13. The generator set of claim 12, wherein the inlet comprises a member disposed about the exhaust pipe, thereby providing an annular region between said member and the exhaust pipe.

14. The generator set of claim 13, wherein the member is substantially decoupled from the exhaust pipe.

15. The generator set of claim 12, wherein the inlet comprises one or more spokes disposed about an exhaust pipe of the internal combustion engine, thereby providing an annular region between said member and the exhaust pipe.

16. The generator set of claim 12, wherein the chamber comprises a sound absorbing element.

17. A generator set comprising:

(a) an internal combustion engine; and

(b) an exhaust system comprising an inlet, a chamber, and an outlet;

wherein the exhaust system receives a first exhaust gas from the internal combustion engine and an airflow via the inlet, merges the first exhaust gas and the airflow into a second exhaust gas in the chamber thereby reducing at least one of a noise and a temperature of the first exhaust gas, and discharges the second exhaust gas via the outlet.

18. The generator set of claim 17, wherein the inlet comprises an element disposed about an exhaust pipe of the internal combustion engine, thereby providing an annular region between said member and the exhaust pipe.

19. A method for discharging exhaust gas from an internal combustion engine, comprising:

(a) generating an airflow via an inlet;

(b) merging the airflow and a first exhaust gas from the internal combustion engine into a second exhaust gas in a chamber coupled with the inlet; and

(c) discharging the second exhaust gas via an outlet coupled with the chamber.

20. The method of claim 19, wherein the inlet comprises a member disposed about an exhaust pipe of the internal combustion engine and wherein (a) comprises creating a negative pressure zone in an annular region between the member and the exhaust pipe.

21. The method of claim 20, further substantially decoupling the member from the exhaust pipe.

22. The method of claim 19, further absorbing noise from the first exhaust gas via a sound absorbing element in the chamber.

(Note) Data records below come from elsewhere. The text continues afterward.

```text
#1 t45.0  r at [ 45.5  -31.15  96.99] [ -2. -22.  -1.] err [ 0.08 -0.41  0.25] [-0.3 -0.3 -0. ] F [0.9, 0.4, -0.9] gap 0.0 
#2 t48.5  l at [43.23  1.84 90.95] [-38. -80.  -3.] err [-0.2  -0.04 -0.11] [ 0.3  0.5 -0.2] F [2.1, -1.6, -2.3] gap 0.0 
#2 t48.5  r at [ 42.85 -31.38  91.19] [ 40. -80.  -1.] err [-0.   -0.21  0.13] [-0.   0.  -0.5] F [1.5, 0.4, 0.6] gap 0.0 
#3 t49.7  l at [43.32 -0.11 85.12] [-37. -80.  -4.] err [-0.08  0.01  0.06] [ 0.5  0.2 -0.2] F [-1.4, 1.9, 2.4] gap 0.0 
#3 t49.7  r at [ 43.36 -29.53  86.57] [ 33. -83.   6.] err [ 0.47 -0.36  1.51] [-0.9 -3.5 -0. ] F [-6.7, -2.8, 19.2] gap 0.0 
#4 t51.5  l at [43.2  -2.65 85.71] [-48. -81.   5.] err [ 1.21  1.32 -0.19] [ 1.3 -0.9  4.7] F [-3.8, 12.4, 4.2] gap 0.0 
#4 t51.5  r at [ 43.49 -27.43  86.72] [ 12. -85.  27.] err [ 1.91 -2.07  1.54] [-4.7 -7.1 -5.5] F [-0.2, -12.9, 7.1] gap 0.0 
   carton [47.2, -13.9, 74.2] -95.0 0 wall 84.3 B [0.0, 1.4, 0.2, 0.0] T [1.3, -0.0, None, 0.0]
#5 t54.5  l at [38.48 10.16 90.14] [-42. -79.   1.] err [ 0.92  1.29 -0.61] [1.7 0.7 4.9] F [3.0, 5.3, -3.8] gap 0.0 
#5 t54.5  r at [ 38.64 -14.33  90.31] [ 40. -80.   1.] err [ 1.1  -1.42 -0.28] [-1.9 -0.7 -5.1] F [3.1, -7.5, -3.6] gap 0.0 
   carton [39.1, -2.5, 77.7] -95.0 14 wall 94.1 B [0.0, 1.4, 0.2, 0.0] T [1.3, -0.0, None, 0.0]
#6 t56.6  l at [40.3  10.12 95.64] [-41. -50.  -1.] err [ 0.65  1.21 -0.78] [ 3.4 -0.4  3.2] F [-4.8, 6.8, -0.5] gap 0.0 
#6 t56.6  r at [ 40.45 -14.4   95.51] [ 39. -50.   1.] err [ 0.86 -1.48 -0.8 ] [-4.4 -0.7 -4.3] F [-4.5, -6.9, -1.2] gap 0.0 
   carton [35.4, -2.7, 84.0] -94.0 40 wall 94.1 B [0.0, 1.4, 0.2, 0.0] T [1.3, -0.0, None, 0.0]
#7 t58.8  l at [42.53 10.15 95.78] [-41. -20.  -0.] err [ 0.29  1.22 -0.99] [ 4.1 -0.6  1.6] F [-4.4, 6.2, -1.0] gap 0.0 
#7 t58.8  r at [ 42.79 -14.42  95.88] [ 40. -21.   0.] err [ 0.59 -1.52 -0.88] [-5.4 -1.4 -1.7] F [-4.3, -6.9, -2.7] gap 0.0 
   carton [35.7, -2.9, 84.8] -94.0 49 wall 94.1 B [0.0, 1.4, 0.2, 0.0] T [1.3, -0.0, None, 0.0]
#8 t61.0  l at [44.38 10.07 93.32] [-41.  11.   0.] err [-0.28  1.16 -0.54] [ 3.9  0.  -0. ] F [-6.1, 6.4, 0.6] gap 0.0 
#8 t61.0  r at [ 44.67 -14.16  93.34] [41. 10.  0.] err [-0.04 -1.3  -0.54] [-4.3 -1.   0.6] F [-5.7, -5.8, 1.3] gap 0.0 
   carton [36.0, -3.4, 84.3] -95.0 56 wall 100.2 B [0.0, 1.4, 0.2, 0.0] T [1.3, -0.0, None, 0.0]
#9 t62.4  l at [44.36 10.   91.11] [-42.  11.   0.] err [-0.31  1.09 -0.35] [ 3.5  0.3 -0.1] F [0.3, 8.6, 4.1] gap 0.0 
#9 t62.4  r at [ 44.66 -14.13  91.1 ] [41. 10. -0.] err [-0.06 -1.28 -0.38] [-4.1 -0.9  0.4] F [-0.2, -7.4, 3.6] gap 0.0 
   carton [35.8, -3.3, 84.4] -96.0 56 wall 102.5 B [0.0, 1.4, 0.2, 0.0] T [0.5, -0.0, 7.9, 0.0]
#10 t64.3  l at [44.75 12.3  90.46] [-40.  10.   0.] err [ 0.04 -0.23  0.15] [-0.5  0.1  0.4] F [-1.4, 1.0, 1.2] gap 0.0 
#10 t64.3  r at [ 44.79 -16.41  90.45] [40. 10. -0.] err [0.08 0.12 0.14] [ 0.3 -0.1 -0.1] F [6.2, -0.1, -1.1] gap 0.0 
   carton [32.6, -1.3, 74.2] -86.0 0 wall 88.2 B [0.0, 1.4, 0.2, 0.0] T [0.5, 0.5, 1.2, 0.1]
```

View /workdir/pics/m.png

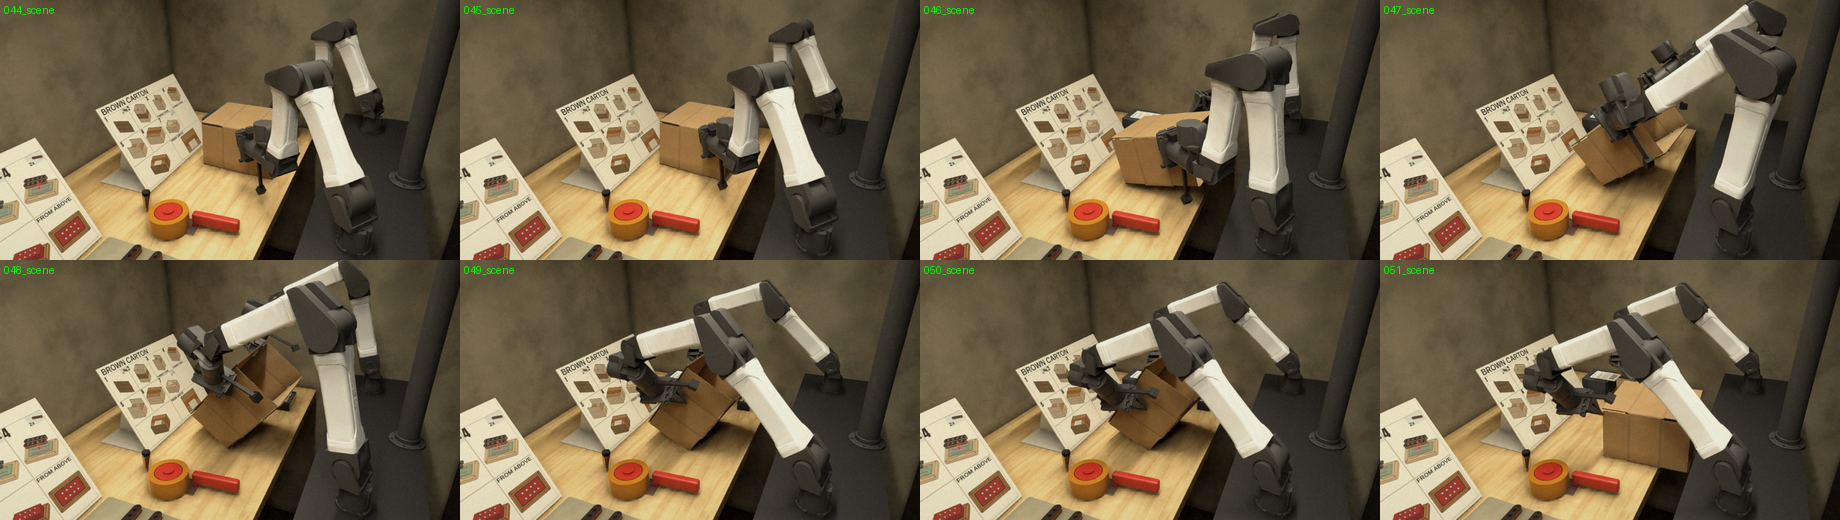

23. A method for discharging exhaust gas from an internal combustion engine included in a generator set, said generator set comprising a first and second exhaust systems, said first exhaust system coupled with the internal combustion engine and comprising a first exhaust pipe, said second exhaust system comprising an inlet, a chamber, and an outlet, said method comprising:

(a) generating an airflow via the inlet;

(b) merging the airflow and a first exhaust gas from the first exhaust pipe into a second exhaust gas in the chamber; and

(c) discharging the second exhaust gas via the outlet.